The former coach of the Brazilian national gymnastics team Fernando de Carvalho Lopes was sentenced to 109 years and eight months in prison for the rape of four athletes, including at least one minor, local media reported Tuesday.
Source: AFP
The former Brazilian technician was sentenced in the first instance on Monday by a court in the city of Sao Bernardo do Campo, near Sao Paulo, according to the Globo Esporte portal, which agreed to the process, protected by judicial secrecy.
Carvalho Lopes, who will appeal for being innocent, so he can await the appeal in freedom, was convicted of assaulting four athletes, one of whom was 13 years old at the time of the events, according to the media, which did not specify the ages of others.
However, there are more accusations against him: four years ago, 42 athletes claimed to have been victims of moral, physical or sexual abuse by the coach in a journalistic investigation of the TV Globo program Fantástico.
Some of them participate in the judicial process as witnesses to events that would have occurred between 1999 and 2016, when the former technician directed the MESC club in Sao Bernardo do Campo.
Carvalho Lopes trained young gymnasts for about twenty years and was removed from the national team a month before the 2016 Rio de Janeiro Olympics, following a complaint by the parents of one of his alleged victims.

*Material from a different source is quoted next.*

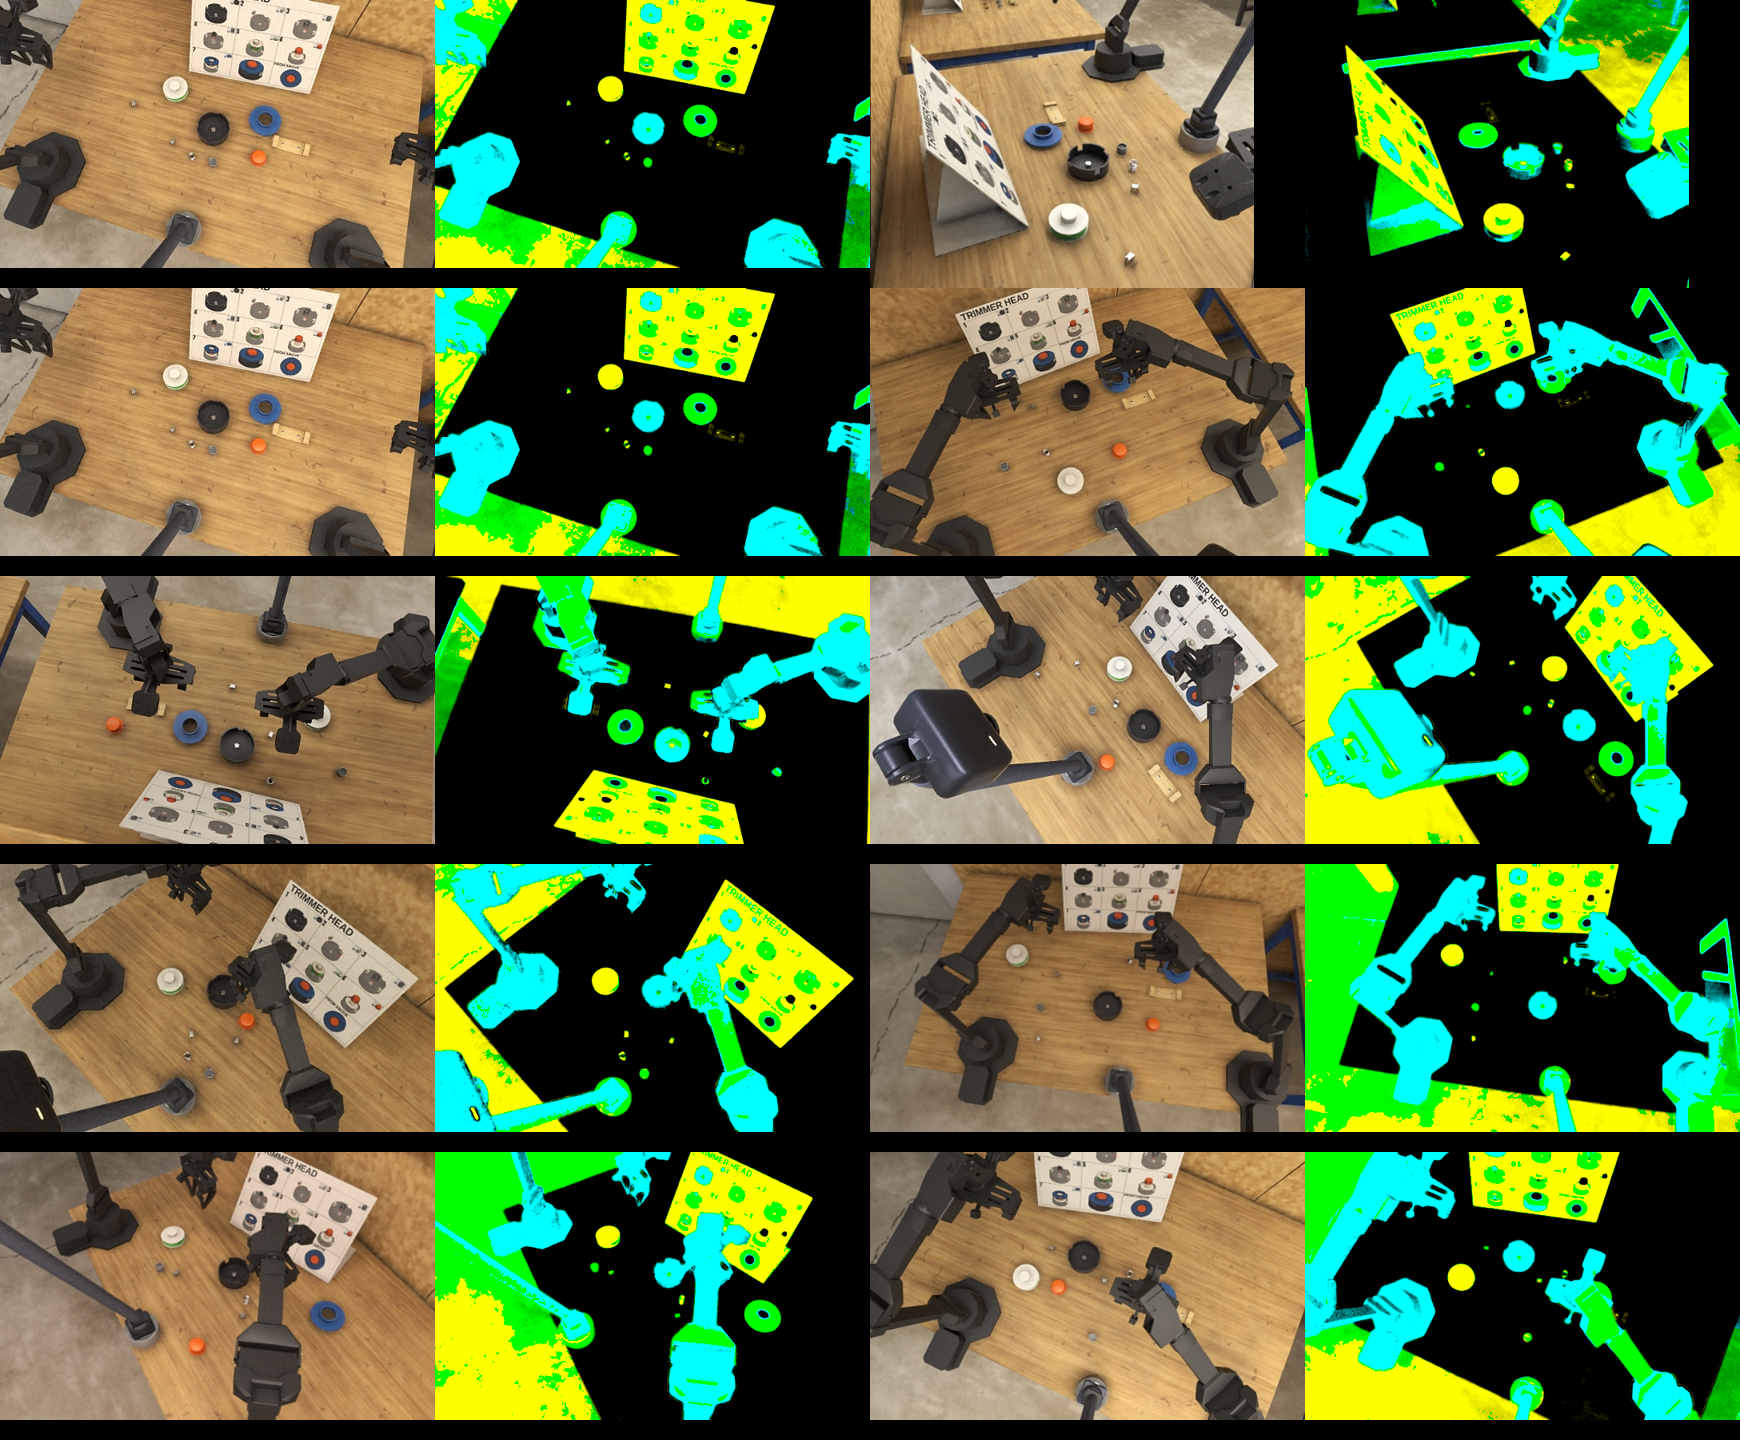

The man was part of the Brazilian team’s working group between 2014 and 2016, when he trained Diego Hypólito, a silver medalist at the Rio Games, a source from the Brazilian Gymnastics Confederation explained to AFP.
Hypólito assured at the time that he was not a victim of abuse, but as a result of the wave of stories he supported the complainants.
In April 2019, the Superior Court of Sports Justice (STJD) banned Carvalho Lopes for life from exercising any activity related to sports.
In recent years gymnastics has been involved in numerous scandals.
In the United States, Larry Nassar, a former national team doctor, has been jailed for life for sexually assaulting at least 265 top-level gymnasts over two decades, including legend Simone Biles.
In Great Britain, Greece, Australia or New Zealand athletes also reported different types of abuse by coaches.